速報→「待ってた食卓、」マームとジプシー
2011.8.21 15:00
マームとジプシーの三ヶ月連作のうちの第二部。作家の故郷・北海道伊達市で上演したものを横浜公演中に2ステージのみの特別上演。21日までSTスポット。
久しぶりに兄弟3人が集まった家。姉と妹は家を出ていて、父親が亡くなってからは長男一人でこの家に住んでいる。あれから一年、幼なじみや近所のおばさんたちも集まってきて、食卓を囲むが、父親が生きてここにみんなが住んでいた食卓とはやはり何かが違っていて。
故郷を出ていて久しぶりの里帰り。男一人暮らしで姉や妹たちは掃除をしなきゃとかなんとか口々に過ごす一日。彼らが得意とする、せりふの細かなリフレイン、円形のちゃぶ台を囲む兄弟たち。故郷という場所だったり一緒に住んでいた父親に対する慕情をそれぞれの視点で描きます。さらに10年前にここを離れた幼なじみの再会、10年前にここを訪れたことがあるけれどほぼ記憶がなくて初めて訪れるような外来者の女、ここに住み続けている「おばさん」というごくごく小さな世界の奥行き。

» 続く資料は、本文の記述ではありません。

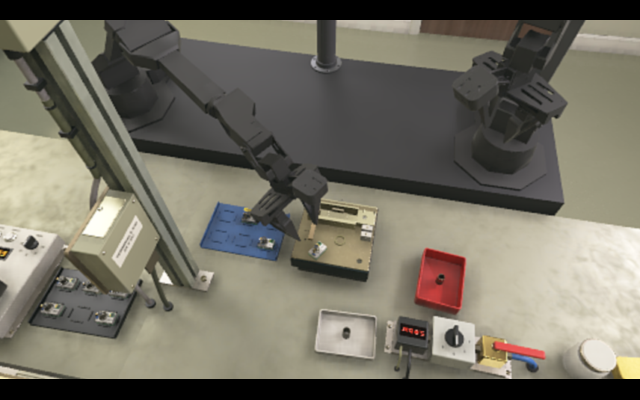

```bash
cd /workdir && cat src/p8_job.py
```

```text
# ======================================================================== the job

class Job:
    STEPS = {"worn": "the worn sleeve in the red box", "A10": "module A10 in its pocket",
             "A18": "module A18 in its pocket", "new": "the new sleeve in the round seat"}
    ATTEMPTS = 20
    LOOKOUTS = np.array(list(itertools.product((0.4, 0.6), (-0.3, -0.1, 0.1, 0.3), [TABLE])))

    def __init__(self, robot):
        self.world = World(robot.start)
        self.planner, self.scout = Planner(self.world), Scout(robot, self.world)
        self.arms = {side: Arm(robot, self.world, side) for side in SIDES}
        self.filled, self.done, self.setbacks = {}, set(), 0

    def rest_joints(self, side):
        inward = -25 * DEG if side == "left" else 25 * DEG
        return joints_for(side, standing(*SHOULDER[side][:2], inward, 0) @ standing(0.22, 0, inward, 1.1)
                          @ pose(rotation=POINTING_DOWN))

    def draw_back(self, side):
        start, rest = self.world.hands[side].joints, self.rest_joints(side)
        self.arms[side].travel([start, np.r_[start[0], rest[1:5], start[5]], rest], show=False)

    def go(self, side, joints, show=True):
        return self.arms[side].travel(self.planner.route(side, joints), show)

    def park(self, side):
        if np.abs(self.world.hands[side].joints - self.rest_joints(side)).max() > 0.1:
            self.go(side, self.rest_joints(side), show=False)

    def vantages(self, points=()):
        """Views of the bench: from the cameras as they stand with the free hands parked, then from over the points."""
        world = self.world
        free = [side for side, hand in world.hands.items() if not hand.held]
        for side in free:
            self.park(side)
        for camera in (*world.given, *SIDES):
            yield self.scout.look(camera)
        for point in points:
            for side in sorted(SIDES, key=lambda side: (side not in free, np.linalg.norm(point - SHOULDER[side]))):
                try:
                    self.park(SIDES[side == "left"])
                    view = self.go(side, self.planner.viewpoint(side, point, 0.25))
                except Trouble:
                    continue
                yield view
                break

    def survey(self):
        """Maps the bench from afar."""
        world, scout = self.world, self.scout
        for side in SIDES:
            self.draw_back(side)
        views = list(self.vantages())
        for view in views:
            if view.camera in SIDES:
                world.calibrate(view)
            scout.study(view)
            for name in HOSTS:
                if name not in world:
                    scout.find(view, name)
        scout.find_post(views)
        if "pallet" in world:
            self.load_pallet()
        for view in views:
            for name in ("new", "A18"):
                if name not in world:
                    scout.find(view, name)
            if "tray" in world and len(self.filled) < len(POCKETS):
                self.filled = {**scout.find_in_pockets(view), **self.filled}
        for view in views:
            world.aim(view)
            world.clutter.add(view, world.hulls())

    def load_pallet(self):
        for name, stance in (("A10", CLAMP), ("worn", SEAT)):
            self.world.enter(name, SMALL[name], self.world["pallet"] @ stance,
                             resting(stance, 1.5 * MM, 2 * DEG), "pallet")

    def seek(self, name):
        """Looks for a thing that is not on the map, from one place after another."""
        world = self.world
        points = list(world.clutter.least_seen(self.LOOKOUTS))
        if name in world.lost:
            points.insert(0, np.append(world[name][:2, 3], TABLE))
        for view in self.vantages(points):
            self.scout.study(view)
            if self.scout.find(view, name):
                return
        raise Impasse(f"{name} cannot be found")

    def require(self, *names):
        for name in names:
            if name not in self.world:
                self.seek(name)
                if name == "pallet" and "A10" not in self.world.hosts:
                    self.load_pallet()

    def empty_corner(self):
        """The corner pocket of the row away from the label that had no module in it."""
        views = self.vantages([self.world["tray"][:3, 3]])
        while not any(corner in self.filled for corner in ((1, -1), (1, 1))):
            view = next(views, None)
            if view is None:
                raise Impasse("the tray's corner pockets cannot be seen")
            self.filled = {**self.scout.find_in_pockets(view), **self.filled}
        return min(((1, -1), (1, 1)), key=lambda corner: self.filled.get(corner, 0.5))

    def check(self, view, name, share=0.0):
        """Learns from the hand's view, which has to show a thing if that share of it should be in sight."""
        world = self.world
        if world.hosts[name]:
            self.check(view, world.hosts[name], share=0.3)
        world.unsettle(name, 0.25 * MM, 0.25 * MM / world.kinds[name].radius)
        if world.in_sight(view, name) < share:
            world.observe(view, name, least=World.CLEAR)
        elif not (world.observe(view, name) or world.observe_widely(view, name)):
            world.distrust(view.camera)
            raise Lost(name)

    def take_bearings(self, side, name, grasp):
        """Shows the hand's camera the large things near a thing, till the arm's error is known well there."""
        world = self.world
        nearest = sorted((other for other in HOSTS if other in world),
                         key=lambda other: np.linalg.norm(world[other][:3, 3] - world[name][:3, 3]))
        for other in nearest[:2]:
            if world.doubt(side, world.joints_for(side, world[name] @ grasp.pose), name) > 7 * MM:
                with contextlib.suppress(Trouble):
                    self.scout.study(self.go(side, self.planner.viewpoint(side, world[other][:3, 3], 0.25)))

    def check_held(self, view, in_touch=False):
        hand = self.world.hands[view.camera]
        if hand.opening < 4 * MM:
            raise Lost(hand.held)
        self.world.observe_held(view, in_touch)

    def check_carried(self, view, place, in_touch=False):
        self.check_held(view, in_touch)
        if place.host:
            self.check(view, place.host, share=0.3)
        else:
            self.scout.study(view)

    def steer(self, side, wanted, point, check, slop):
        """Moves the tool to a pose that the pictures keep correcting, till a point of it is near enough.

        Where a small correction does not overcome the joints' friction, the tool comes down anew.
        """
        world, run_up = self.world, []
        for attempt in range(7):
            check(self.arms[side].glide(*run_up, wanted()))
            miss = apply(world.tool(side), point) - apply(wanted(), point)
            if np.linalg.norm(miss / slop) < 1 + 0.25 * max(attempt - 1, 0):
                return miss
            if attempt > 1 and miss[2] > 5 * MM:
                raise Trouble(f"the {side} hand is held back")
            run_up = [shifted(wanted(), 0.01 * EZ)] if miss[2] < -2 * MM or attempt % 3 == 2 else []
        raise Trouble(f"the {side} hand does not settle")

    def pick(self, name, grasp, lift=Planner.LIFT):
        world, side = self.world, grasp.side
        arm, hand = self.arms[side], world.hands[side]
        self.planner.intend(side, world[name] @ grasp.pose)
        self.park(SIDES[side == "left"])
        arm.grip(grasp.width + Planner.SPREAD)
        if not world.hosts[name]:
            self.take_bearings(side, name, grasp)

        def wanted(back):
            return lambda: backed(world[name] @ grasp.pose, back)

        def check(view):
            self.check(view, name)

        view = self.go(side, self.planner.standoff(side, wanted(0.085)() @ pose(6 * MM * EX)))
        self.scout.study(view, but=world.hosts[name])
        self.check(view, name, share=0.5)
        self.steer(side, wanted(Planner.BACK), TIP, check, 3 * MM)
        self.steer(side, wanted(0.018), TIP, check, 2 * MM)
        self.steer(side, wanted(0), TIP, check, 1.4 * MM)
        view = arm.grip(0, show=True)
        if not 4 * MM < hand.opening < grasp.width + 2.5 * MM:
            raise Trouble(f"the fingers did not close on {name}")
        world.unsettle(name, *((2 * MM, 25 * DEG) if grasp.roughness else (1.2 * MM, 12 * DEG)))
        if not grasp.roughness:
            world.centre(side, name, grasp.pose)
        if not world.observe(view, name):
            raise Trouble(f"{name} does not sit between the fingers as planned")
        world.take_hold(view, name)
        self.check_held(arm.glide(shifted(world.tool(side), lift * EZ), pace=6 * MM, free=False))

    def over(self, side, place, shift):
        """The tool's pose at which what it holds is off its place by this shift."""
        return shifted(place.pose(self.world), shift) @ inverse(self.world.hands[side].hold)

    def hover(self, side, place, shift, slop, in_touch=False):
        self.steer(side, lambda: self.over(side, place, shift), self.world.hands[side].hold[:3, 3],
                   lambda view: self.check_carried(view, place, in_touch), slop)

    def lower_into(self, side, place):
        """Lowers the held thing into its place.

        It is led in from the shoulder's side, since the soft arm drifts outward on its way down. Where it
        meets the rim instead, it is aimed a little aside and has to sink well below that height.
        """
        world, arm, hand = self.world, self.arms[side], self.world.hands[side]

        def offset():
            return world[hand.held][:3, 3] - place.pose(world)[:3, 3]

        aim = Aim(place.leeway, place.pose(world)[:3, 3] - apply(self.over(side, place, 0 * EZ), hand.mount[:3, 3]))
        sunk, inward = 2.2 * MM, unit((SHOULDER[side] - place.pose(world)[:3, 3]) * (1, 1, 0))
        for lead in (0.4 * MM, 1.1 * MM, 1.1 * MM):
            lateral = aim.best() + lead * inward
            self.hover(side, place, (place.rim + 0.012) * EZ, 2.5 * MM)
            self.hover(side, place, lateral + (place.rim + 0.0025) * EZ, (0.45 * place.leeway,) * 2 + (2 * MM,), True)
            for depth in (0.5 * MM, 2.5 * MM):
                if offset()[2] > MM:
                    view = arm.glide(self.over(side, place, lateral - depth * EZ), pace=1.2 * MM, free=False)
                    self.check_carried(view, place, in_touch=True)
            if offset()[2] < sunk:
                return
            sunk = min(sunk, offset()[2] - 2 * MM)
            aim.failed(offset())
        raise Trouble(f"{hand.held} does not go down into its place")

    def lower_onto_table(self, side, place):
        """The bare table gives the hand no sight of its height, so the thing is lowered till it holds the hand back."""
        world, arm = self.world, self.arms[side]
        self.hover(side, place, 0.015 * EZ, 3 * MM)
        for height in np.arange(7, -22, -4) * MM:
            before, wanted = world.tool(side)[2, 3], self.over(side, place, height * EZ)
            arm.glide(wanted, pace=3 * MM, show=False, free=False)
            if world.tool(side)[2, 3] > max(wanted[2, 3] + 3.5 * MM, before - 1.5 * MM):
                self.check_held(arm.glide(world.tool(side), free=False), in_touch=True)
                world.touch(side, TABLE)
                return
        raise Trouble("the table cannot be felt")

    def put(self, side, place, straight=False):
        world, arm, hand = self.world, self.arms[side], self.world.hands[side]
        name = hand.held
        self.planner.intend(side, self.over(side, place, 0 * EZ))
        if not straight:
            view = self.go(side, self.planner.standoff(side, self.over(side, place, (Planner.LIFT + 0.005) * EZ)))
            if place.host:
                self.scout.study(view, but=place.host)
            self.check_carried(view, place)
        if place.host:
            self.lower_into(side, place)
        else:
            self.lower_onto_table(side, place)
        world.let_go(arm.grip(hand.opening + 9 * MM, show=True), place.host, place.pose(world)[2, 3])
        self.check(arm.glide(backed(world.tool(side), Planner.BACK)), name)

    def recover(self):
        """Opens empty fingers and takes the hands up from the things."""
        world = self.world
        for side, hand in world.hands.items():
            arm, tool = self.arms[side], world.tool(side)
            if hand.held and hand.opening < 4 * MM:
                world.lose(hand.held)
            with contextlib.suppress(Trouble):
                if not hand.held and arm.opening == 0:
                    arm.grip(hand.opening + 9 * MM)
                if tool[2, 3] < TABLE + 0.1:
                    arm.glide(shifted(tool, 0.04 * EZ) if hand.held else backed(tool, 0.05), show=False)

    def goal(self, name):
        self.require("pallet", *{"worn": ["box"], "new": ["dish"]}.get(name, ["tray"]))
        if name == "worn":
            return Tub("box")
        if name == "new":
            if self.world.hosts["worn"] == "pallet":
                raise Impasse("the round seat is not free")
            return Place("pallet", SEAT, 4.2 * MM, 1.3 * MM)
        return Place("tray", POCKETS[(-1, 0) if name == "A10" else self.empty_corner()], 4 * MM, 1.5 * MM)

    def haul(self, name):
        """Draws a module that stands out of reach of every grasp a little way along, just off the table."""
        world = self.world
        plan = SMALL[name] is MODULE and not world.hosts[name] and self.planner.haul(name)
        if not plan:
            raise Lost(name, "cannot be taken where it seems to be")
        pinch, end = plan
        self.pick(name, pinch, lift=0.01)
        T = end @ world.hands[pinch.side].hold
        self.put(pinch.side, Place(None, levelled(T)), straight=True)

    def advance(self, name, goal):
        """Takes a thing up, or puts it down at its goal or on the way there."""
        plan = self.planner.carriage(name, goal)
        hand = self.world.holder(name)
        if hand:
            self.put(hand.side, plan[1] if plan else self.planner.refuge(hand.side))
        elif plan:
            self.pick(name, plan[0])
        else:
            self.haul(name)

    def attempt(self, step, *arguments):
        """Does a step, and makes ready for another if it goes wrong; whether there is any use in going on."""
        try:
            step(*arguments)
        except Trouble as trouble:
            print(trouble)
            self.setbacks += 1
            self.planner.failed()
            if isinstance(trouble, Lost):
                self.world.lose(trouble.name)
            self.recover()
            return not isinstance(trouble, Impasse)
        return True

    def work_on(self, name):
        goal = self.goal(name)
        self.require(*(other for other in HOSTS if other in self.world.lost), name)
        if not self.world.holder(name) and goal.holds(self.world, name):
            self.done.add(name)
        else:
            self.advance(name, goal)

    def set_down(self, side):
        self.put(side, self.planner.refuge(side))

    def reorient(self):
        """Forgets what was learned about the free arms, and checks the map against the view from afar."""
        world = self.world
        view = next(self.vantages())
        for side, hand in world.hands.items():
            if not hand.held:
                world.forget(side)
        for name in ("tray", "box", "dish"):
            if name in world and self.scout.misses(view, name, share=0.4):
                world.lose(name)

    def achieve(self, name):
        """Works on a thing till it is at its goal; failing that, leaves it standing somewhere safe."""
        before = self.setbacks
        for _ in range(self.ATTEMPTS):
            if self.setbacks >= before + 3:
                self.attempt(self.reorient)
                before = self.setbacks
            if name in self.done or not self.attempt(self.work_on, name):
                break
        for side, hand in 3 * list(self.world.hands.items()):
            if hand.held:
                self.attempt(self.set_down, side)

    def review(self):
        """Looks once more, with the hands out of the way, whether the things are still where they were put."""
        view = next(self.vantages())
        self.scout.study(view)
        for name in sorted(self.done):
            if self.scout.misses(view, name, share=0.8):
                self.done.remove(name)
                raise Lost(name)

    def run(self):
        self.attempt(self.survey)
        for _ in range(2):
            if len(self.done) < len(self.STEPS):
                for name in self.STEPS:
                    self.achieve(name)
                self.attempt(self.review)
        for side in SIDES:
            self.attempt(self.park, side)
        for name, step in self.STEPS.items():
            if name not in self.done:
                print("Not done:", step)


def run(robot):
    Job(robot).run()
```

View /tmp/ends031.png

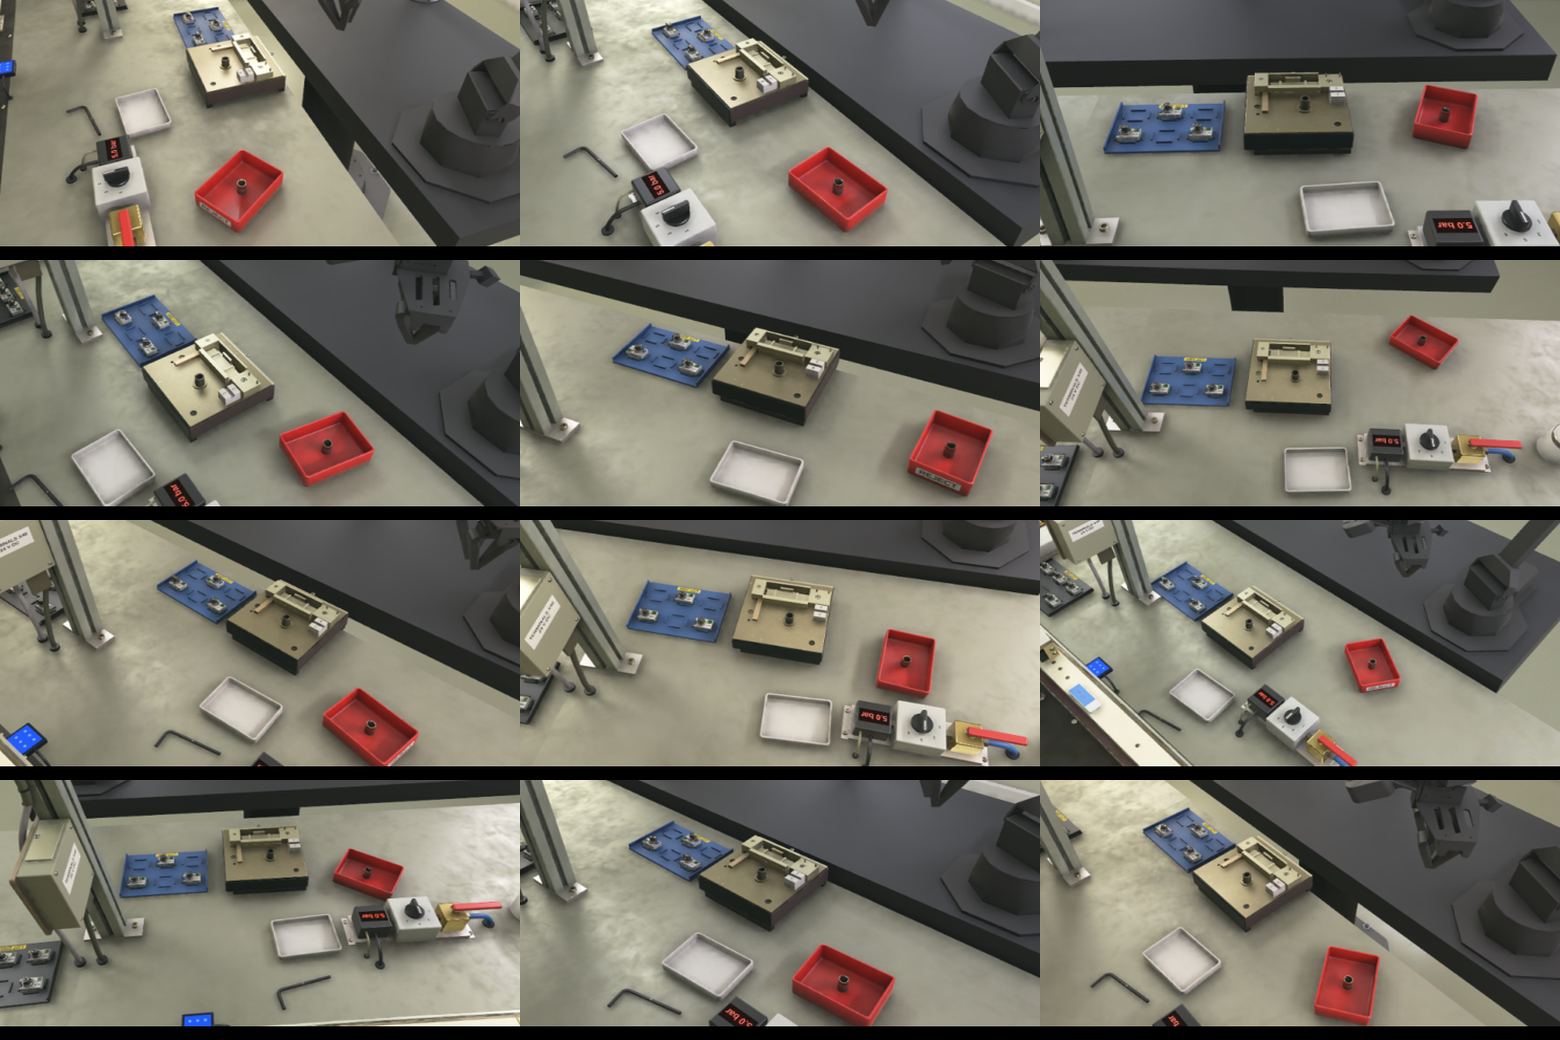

故郷という場所、団らんがあったという感覚はあるし、今日は確かにみんな集まっているけれど、「戻ってきた」という感覚をもてない姉と妹。ここで暮らし続けている長男にとってみればそれは過去からの連続だけれど、出ていった人にとっては確実に非連続なのです。6月の公演がこの部分をズームアップしていて町の広がりという別の座標軸を基準に描いていて、この一点を要として深みをぐっと増しています。「故郷を離れる」という感覚はあたしには実感としてわかないけれど、その奥行きゆえに強い印象を感じてあたしは泣いてしまうのです。
今作においても、召田実子は少々飛び道具な感があって、海を目指して歩き、地元民と話すつっこみの会話が強烈な印象。物語の根幹というわけではなくむしろ積極的にリズムを崩して緩急をつけているという感じなのだけれど、この会話が実はとても好き。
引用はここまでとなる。